Langmuir, Vol.29, No.32, 10095-10101, 2013
Circular Dichroism Analysis of Cyclic beta-Helical Peptides Adsorbed on Planar Fused Quartz
Conformational changes of three cyclic beta-helical peptides upon adsorption onto planar fused-quartz substrates were detected and analyzed by far-ultraviolet (UV) circular dichroism (CD) spectroscopy. In trifluoroethanol (TFE), hydrophobic peptides, Leu beta and Val beta, form left- and right-handed helices, respectively, and water-soluble peptide WS beta forms a left-handed helix. Upon adsorption, CD spectra showed a mixture of folded and unfolded conformations for Leu beta and Val beta and predominantly unfolded conformations for WS beta.

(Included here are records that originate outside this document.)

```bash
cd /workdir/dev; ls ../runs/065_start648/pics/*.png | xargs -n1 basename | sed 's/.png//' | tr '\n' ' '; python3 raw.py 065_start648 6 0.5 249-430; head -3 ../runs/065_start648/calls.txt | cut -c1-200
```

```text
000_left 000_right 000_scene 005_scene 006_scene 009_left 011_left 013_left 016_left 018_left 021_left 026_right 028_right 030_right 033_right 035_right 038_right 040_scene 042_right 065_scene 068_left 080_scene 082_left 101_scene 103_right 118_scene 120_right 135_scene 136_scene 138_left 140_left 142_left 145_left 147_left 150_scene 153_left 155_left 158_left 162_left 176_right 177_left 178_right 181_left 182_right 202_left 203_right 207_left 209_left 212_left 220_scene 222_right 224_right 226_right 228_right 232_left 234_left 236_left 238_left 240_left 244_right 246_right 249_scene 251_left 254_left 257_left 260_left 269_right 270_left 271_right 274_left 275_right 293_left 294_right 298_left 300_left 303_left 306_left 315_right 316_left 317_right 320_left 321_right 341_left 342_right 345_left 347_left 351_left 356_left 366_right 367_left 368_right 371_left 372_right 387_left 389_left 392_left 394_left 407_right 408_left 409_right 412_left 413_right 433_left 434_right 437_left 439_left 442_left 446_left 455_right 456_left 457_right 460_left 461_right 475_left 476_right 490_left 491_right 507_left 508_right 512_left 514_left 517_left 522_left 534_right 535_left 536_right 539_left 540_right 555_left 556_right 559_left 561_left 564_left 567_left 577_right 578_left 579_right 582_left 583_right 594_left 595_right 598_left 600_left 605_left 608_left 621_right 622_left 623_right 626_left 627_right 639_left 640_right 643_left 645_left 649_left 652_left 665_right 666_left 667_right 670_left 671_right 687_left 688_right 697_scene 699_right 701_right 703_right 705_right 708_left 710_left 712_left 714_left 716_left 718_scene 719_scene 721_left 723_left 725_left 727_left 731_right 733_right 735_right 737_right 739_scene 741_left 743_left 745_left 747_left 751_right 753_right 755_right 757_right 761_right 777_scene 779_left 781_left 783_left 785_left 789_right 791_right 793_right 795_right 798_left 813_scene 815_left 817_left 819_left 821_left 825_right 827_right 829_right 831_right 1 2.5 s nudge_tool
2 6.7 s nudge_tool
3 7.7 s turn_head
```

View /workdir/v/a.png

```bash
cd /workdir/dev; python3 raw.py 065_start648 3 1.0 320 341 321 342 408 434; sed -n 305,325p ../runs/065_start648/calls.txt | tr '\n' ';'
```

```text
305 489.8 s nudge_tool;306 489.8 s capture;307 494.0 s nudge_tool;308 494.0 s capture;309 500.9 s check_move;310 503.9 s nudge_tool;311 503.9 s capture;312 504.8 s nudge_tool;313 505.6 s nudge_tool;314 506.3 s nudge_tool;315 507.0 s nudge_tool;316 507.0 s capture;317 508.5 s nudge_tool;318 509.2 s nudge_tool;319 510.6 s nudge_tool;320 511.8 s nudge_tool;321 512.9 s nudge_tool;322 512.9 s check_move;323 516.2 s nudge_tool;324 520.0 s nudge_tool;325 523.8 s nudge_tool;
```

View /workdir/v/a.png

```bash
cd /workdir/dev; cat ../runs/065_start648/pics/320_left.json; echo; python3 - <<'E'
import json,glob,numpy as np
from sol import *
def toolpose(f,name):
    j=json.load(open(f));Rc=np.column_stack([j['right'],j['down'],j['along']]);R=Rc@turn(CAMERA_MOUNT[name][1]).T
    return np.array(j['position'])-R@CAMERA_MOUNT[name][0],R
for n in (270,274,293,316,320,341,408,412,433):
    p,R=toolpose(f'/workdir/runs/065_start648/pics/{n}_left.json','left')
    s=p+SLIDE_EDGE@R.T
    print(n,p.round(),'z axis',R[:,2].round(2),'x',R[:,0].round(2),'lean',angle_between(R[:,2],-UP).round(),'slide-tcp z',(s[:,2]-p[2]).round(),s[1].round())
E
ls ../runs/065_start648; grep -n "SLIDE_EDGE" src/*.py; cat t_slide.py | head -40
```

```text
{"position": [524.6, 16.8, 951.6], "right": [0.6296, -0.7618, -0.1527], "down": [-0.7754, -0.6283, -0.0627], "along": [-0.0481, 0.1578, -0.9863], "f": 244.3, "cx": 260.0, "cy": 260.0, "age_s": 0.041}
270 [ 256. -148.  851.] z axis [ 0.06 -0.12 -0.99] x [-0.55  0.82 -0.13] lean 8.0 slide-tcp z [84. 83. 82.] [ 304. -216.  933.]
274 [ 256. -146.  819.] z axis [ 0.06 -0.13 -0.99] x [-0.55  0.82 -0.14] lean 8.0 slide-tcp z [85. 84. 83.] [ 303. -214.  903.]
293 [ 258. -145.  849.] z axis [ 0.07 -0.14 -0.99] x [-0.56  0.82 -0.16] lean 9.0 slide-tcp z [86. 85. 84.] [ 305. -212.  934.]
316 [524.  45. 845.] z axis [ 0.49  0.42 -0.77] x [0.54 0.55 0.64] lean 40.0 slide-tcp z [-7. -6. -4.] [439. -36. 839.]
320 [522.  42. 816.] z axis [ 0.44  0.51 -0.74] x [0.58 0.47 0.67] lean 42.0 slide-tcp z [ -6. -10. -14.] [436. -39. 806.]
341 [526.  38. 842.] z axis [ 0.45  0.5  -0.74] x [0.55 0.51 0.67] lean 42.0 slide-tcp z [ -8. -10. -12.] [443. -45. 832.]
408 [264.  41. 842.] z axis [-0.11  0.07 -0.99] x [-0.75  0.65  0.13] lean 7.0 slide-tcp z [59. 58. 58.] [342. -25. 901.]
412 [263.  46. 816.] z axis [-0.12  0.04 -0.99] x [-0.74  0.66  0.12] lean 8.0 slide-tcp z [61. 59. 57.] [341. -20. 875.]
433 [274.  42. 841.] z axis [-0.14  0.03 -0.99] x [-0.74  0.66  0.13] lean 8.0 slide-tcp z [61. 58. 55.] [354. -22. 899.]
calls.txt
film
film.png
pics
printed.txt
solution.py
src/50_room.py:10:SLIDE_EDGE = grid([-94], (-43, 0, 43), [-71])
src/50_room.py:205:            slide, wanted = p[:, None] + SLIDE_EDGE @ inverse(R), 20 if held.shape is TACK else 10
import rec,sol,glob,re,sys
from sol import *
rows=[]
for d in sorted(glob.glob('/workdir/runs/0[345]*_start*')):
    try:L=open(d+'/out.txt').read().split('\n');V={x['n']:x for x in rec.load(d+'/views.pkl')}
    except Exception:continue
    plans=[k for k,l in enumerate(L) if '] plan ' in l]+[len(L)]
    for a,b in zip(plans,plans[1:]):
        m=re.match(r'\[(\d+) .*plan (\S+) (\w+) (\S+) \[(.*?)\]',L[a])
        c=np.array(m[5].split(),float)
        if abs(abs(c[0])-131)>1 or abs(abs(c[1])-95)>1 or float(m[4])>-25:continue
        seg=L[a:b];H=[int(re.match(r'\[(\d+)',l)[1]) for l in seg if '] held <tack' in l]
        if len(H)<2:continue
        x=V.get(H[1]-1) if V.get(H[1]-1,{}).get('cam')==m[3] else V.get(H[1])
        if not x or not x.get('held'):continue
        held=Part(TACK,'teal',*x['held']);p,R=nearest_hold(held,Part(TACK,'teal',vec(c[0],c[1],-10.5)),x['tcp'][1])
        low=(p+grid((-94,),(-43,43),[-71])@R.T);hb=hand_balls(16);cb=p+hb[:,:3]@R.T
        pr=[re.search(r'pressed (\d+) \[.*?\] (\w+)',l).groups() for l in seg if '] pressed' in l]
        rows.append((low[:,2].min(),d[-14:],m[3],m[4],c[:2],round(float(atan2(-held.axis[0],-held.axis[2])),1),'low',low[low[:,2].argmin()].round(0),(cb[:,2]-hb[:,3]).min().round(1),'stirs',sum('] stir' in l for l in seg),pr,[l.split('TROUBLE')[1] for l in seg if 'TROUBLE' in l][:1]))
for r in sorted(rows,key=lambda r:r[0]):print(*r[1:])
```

X-ray photoelectron spectroscopy (XPS) provided insight about the molecular mechanisms governing the conformational changes, revealing that ca. 40% of backbone amides in Leu beta and Val beta were interacting with the hydrophilic substrate, while only ca. 15% of the amines/amides in WS beta showed similar interactions. In their folded beta-helical conformations, Leu beta and Val beta present only hydrophobic groups to their surroundings; hydrophilic surface groups can only interact with backbone amides if the peptides change their conformation. Conversely, as a beta helix, WS beta presents hydrophilic side chains to its surroundings that could, in principle, interact with hydrophilic surface groups, with the peptide retaining its folded structure. Instead, the observed unfolded surface conformation for WS beta and the relatively small percentage of surface-bound amides (15 versus 40% for Leu beta and Val beta) suggest that hydrophilic surface groups induce unfolding. Upon this surface-induced unfolding, WS beta interacts with the surface preferentially via hydrophilic side chains rather than backbone amides. In contrast, the unfolded beta-hairpin-like form of WS beta does not irreversibly adsorb on fused quartz from water, highlighting that solvation effects can be more important than initial conformation in governing peptide adsorption. Both label-free methods demonstrated in this work are, in general, applicable to structural analysis of a broad range of biomolecules adsorbed on transparent planar substrates, the surface properties of which could be customized.